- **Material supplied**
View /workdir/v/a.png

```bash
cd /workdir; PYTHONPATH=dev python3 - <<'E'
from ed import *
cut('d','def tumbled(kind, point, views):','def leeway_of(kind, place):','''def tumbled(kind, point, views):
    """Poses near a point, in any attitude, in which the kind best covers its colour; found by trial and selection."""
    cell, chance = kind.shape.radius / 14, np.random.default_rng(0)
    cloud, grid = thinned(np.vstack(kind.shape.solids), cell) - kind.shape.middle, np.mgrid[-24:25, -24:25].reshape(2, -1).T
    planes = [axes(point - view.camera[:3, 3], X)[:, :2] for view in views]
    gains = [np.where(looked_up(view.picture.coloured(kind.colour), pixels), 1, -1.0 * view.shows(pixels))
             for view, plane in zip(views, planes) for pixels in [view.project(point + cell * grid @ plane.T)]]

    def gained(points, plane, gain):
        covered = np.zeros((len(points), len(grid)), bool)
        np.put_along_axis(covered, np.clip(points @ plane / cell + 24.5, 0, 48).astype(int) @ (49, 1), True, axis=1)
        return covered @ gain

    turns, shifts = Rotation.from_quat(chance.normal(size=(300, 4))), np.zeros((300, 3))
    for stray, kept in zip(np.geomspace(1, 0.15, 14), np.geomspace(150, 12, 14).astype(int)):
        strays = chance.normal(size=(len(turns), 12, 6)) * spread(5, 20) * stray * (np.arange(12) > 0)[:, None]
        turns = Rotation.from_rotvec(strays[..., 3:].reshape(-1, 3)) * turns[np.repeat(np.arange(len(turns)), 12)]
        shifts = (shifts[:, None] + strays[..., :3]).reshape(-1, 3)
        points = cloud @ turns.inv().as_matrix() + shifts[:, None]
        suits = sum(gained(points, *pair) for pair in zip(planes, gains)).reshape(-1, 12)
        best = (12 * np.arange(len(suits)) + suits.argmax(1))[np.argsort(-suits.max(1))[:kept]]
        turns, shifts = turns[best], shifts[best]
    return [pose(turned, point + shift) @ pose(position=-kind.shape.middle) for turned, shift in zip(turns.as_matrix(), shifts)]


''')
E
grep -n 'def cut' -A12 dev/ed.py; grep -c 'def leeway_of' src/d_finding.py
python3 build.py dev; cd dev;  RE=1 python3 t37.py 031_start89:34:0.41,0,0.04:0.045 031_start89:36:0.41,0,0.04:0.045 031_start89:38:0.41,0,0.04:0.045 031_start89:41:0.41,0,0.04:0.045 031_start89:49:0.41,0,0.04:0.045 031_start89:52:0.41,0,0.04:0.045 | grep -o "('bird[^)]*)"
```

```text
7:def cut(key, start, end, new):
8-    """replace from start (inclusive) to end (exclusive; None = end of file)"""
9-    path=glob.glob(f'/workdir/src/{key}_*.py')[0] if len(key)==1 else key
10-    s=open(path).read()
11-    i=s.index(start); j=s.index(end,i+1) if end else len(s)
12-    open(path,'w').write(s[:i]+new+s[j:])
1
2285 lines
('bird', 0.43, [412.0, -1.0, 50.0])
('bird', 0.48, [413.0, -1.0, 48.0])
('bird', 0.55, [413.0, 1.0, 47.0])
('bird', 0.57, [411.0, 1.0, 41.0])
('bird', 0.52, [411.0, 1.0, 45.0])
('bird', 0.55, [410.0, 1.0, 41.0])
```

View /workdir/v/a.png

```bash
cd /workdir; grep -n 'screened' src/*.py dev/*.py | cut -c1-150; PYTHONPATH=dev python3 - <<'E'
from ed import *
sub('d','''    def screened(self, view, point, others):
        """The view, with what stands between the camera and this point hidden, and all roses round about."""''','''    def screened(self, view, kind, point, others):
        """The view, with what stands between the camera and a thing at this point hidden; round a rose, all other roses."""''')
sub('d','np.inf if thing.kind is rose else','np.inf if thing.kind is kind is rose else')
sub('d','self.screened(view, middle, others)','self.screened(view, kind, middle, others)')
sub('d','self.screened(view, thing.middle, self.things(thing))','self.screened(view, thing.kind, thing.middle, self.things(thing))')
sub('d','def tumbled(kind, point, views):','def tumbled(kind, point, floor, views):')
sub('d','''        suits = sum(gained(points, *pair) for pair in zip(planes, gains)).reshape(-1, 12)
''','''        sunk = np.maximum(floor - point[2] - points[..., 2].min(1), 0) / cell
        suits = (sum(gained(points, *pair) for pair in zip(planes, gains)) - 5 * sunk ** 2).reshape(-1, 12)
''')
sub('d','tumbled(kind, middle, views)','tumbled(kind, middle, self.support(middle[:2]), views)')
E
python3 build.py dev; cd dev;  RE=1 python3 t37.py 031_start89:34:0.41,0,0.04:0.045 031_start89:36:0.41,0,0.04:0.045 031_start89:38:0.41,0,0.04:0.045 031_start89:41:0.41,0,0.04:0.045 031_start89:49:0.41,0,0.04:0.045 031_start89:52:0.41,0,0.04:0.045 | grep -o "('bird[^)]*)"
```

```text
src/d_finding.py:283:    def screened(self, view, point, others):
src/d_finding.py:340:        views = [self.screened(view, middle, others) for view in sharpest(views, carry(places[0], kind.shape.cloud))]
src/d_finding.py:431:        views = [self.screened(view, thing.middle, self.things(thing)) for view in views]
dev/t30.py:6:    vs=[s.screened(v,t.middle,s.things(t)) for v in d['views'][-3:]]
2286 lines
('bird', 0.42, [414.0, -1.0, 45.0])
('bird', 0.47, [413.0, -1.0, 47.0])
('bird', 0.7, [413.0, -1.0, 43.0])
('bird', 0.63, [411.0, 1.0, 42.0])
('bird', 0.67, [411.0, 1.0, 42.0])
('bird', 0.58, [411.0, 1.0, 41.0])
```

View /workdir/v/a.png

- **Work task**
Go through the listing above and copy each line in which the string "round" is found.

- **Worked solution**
        """The view, with what stands between the camera and this point hidden, and all roses round about."""''','''    def screened(self, view, kind, point, others):
        """The view, with what stands between the camera and a thing at this point hidden; round a rose, all other roses."""''')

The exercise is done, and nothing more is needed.